«Disco para degustar al volumen que marca su título»
Por Rockberto
Después del incendiario primer disco “Fuego y ceniza”, nos llega la segunda bala de los fantásticos Pölvora, con un título “Volumen 11” que ya te da una pista de lo que te vas a encontrar entre los surcos de las canciones, caña rockera hasta la extenuación.
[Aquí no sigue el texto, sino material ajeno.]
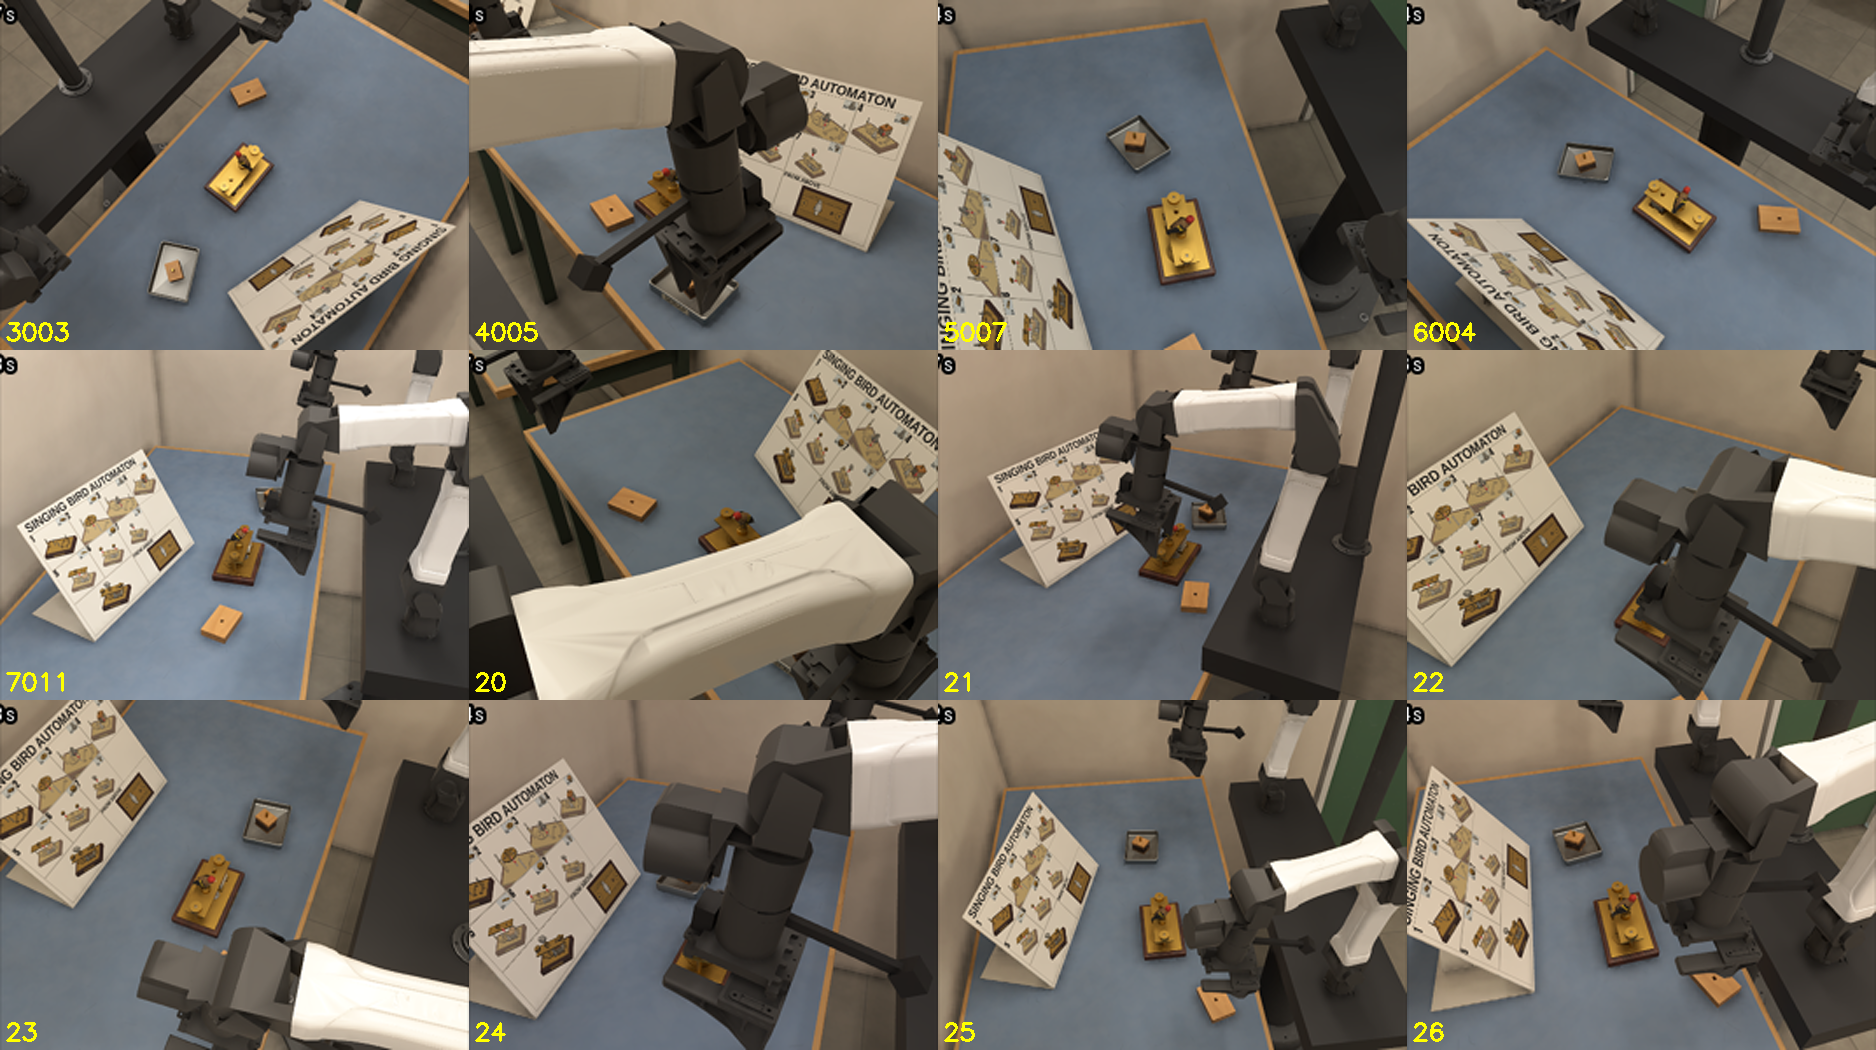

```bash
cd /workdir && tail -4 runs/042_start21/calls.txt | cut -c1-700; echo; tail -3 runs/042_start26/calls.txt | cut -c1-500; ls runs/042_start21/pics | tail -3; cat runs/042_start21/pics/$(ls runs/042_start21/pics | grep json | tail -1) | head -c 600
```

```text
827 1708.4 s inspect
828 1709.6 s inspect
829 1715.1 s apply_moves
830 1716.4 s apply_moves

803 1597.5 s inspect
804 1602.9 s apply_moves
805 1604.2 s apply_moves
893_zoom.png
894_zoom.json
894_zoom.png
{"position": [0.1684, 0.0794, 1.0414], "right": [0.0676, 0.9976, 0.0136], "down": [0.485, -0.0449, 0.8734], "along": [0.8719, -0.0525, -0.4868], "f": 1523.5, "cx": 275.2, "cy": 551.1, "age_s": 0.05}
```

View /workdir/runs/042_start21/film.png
Esta es una banda que no engaña a nadie, lo suyo es el rock sin concesiones, pero con mucha melodía, cosa que queda bien clara en la inicial “Hasta que salga el sol”, que bien podría ser la perfecta continuación a su anterior álbum.
“Decídete” suena más directa, más concisa, pero no por ello menos recomendable, una canción “in your face” que en directo suena tremenda.
La siguiente “En la guerra” comienza con unas guitarras potentes y un estribillo que es todo un espectáculo en el que “nuestro amigo” Lazy Lane deja su magnífica impronta vocal.
Con “La rueda” llega de nuevo la velocidad bajo control con otro de los estribillos que dan personalidad a esta banda.
“No hay tiempo” sigue con esa intensidad que le imprime la banda a todo lo que compone con otro estribillo para cantar a grito pelado en directo.
“Dímelo” es una rareza dentro del conglomerado del disco. No sé si me he vuelto loco, pero a mí me suena a punk más que a rock y, en concreto, la parte principal me suena a los Sex Pistols. En cualquier caso, un buen tema.
Ni que decir tiene que el trabajo de la banda es espectacular, tanto en la sección rítmica de José a la batería y Rubén al bajo, como del excelenta trabajo guitarrero de Isra y Alex, pletóricos en todo momento, junto a ese ciclón vocal que es Lazy Lane.
En “Sin solución” sale ese aire sleazy que tanto le gusta al vocalista (y supongo que también a todos los componentes de la banda) y que tanto recuerda a todas esas bandas que reinaron en los 80 en L.A.
Casi al final del disco, algo que mucha gente se lo perdería por falta de paciencia (uno de los defectos de la sociedad actual) llega uno de los mejores temas del disco, “Todo al rojo”, con unas líneas vocales excelentes, fantásticamente acompañadas por unas guitarras que se complementan de manera fantástica.
El disco no puede terminar mejor que con una canción cruda como “Déjame entrar”, fantástico epílogo para una segunda entrega a la altura de su predecesor.
Fantástica banda, fantástico disco y… No se os olvide ir a verles si pasan cerca de donde vivís, porque es una experiencia única… Os lo digo por experiencia propia.